But the more I listen, the hollower it gets. I'm starting to wonder about her, and wonder why Tillman was bothered enough to write an entire song about her. She's just a kid, saying stuff she'll remember in her thirties with a shudder. What's *his* problem?

Even at your meanest, Elvis, you always seemed to be criticizing the institutions/culture that have created the subjects of your ire, more than the people themselves. The silly person was part of something biggerthe "doll revolution" that had inspired her to "tear off her own head." She doesn't escape blame entirely, but criticizing her is not the whole point.

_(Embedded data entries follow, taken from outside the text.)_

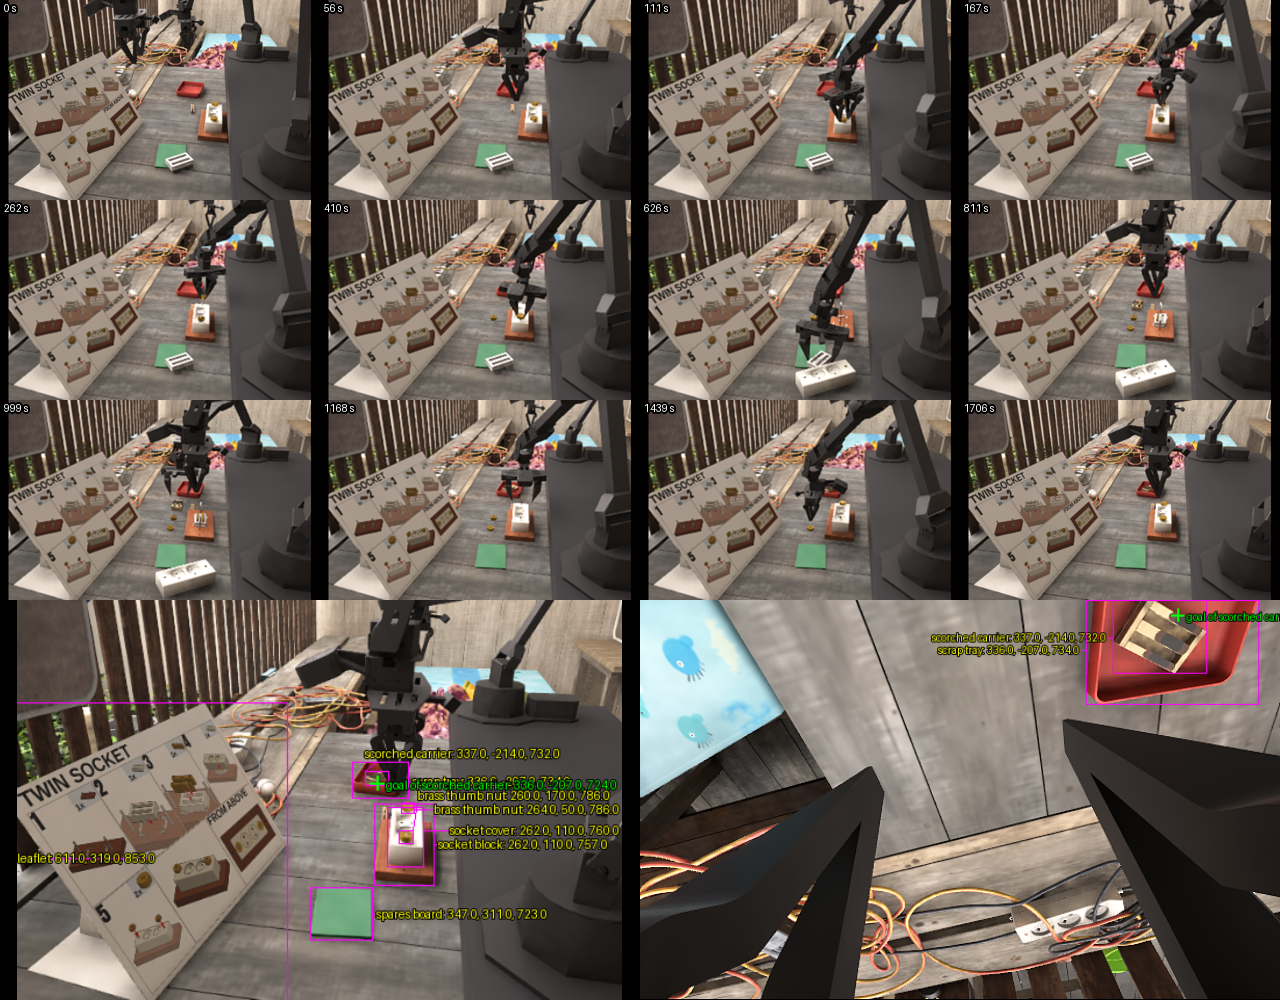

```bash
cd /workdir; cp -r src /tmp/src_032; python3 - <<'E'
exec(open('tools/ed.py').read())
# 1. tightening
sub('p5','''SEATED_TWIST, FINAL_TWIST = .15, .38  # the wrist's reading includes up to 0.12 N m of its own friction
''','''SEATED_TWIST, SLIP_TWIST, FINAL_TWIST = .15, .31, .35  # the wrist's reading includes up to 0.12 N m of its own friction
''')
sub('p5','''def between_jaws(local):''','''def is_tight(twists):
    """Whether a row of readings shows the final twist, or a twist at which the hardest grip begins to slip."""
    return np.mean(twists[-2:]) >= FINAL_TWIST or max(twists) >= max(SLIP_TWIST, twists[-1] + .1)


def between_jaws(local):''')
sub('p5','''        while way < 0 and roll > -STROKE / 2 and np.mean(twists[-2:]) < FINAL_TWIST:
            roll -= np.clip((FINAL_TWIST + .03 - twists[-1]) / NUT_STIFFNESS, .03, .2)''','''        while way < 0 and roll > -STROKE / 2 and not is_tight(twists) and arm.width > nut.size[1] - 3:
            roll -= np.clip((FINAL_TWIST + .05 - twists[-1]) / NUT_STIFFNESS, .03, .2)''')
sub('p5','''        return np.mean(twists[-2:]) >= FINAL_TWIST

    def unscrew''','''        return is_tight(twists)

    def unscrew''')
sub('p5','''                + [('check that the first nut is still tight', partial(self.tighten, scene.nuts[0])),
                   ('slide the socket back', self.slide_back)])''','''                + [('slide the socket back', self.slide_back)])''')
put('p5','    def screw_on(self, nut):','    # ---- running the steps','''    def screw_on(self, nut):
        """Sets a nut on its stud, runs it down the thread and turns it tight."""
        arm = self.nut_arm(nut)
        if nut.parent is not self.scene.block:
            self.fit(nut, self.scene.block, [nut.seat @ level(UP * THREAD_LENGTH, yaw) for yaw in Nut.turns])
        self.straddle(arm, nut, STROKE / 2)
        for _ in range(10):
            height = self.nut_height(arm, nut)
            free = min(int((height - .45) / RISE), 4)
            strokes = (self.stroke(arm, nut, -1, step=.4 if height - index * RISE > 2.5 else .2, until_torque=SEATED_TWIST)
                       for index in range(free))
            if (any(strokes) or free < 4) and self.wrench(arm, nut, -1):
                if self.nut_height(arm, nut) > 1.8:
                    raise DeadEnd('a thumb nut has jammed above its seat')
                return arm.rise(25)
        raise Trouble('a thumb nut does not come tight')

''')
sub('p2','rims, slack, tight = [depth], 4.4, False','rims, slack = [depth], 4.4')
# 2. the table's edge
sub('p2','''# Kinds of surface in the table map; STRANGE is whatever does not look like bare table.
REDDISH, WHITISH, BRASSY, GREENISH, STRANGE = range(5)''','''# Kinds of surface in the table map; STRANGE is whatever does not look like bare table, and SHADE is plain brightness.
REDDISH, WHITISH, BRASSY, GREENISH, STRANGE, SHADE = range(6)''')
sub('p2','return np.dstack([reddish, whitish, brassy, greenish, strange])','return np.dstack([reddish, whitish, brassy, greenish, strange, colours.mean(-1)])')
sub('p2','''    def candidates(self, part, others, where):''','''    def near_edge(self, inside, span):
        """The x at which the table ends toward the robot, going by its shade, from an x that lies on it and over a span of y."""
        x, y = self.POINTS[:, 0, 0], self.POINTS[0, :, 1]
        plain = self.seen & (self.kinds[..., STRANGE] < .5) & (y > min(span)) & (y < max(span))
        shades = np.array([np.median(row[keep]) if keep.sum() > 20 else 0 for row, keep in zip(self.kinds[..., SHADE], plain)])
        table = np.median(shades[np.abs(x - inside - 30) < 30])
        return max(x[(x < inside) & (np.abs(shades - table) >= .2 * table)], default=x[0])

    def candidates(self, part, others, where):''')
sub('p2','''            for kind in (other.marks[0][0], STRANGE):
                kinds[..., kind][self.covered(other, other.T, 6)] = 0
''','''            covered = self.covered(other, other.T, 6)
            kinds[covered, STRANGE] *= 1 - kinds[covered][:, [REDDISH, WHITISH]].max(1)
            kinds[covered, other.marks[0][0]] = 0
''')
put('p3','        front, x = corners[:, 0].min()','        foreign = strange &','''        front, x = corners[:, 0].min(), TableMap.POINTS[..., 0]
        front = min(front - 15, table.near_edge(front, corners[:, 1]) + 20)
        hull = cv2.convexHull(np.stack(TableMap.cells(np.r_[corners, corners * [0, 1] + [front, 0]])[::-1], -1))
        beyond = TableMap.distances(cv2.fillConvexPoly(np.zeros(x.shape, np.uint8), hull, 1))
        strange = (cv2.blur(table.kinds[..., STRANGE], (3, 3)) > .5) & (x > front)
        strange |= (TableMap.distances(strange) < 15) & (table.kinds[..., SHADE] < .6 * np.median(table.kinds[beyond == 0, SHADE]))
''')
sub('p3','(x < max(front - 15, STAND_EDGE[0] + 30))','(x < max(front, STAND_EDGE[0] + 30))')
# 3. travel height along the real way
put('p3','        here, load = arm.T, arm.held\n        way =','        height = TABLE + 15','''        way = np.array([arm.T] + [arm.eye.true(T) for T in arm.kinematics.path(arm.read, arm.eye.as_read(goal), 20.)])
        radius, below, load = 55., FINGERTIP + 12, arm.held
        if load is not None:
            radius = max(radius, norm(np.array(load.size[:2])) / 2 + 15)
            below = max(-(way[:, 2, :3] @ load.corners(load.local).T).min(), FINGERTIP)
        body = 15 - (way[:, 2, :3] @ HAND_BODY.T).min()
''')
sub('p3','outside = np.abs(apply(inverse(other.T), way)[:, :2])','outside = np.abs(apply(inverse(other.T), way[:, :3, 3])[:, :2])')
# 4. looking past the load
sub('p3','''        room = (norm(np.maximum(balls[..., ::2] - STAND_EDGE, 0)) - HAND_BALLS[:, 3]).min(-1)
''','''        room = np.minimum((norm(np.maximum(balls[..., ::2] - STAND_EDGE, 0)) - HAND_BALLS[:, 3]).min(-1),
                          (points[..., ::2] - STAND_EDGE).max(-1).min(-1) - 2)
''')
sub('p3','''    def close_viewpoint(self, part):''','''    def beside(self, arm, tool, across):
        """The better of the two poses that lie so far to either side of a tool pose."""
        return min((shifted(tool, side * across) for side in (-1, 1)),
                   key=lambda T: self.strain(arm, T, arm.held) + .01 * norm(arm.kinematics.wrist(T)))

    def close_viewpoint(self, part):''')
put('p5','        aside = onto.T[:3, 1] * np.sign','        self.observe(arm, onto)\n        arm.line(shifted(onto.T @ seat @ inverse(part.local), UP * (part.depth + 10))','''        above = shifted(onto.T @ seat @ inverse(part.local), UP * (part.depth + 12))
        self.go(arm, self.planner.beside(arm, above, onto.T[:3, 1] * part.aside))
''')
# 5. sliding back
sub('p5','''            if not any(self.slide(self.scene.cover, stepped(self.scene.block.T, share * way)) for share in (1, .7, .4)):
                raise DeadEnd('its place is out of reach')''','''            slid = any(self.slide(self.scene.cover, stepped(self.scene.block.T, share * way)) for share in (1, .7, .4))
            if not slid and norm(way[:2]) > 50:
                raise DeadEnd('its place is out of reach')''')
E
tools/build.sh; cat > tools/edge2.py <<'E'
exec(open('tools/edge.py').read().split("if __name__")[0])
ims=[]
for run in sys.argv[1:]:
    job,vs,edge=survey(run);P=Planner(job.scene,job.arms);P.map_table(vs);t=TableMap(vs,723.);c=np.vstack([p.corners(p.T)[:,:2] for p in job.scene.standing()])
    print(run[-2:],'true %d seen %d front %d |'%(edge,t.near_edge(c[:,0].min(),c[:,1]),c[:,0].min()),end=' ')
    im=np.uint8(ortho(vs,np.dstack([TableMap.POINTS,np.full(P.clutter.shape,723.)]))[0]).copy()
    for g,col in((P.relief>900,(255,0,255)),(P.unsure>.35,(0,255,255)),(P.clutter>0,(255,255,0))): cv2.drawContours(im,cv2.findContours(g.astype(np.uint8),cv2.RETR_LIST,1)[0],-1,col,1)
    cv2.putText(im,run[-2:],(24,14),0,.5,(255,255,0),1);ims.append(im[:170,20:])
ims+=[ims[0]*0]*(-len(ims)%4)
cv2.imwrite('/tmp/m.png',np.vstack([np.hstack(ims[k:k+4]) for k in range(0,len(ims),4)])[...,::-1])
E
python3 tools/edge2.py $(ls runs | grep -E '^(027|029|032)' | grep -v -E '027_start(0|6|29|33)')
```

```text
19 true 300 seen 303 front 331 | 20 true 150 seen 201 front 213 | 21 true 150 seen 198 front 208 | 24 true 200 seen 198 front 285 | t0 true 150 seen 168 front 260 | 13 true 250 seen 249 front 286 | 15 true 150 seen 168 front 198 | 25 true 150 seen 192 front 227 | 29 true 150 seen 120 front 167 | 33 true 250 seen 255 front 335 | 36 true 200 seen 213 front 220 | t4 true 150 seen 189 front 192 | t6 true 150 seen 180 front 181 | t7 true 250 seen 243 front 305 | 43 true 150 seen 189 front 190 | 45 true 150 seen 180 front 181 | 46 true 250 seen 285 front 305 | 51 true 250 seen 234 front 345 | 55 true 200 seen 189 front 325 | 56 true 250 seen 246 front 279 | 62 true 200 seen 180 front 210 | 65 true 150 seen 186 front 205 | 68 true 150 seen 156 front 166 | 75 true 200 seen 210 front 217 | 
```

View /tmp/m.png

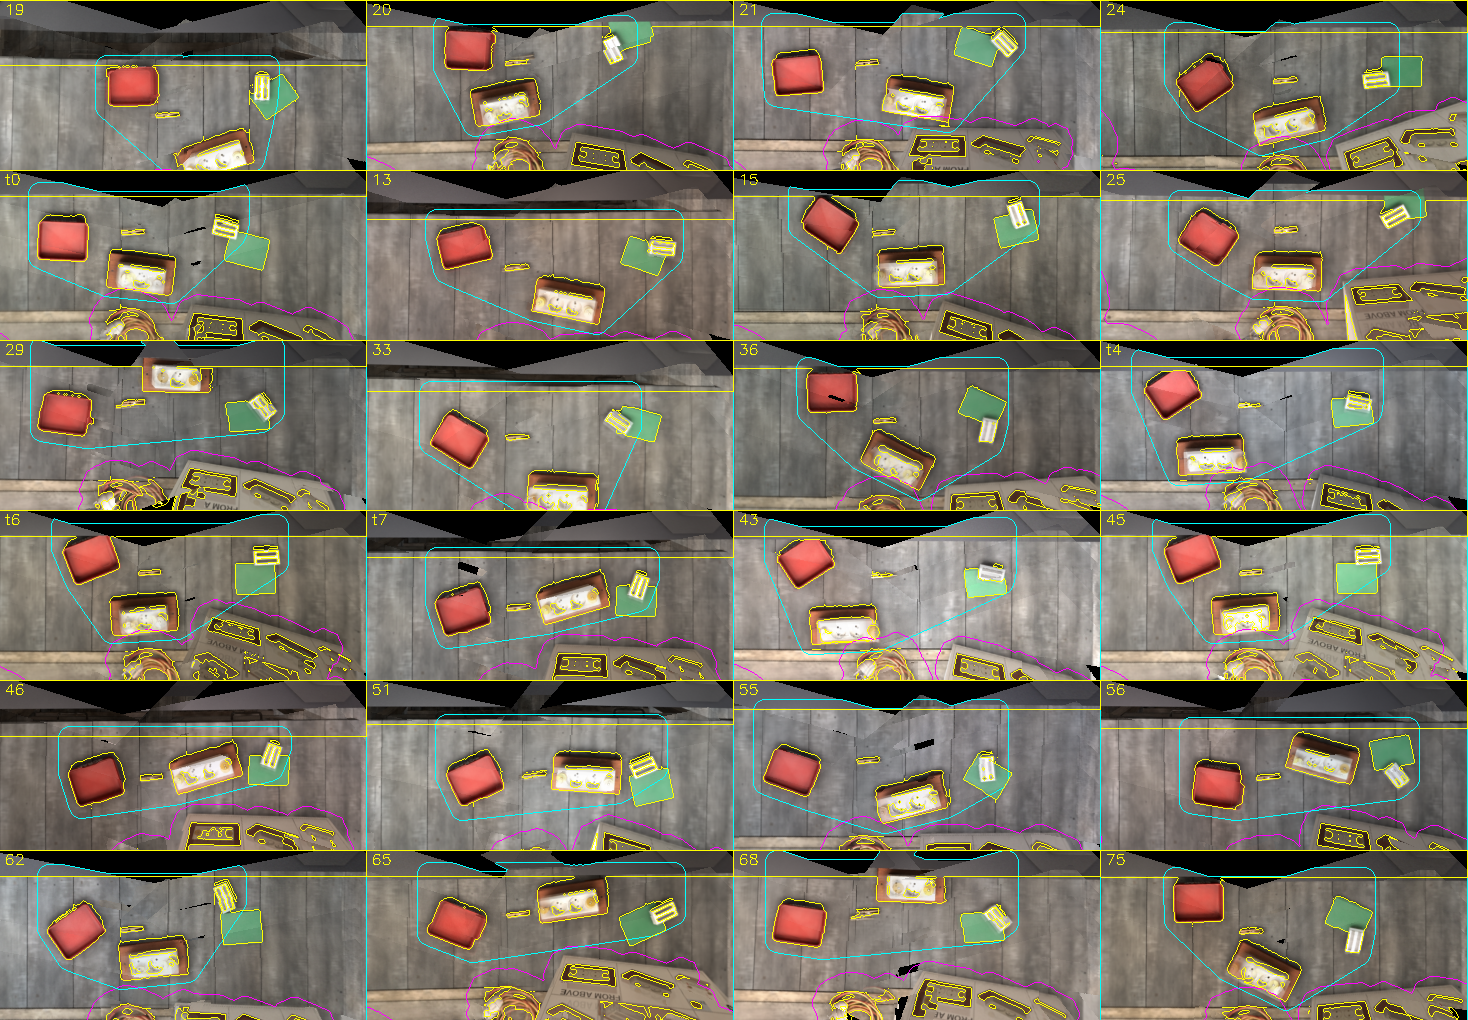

Maybe it's not Tillman's whole point either, but it seems like most of it. And he really seems to enjoy making it. Maybe that's okaymaybe it's just a funny, catchy tunebut, for me, it comes with a side of ick.

hb

UPDATE, weeks later:  I no longer feel the ick. What I've realized is that so much of the album is loving and devoted and almost sickly sweet (never an issue for you, Elvis), so in the context of the whole album, songs like this provide some balance. Together, the songs provide a portrait of an asshole falling in love, and this song is the "before" picture.

Wednesday, March 11, 2015

Do you have a night doula or some shit?


Hey Elvis,

I'm tired.

Maisie's head is filled with so much mucus she can't breathe, and when a person can't breathe, a person can't sleepespecially a person who is too young for NyQuil.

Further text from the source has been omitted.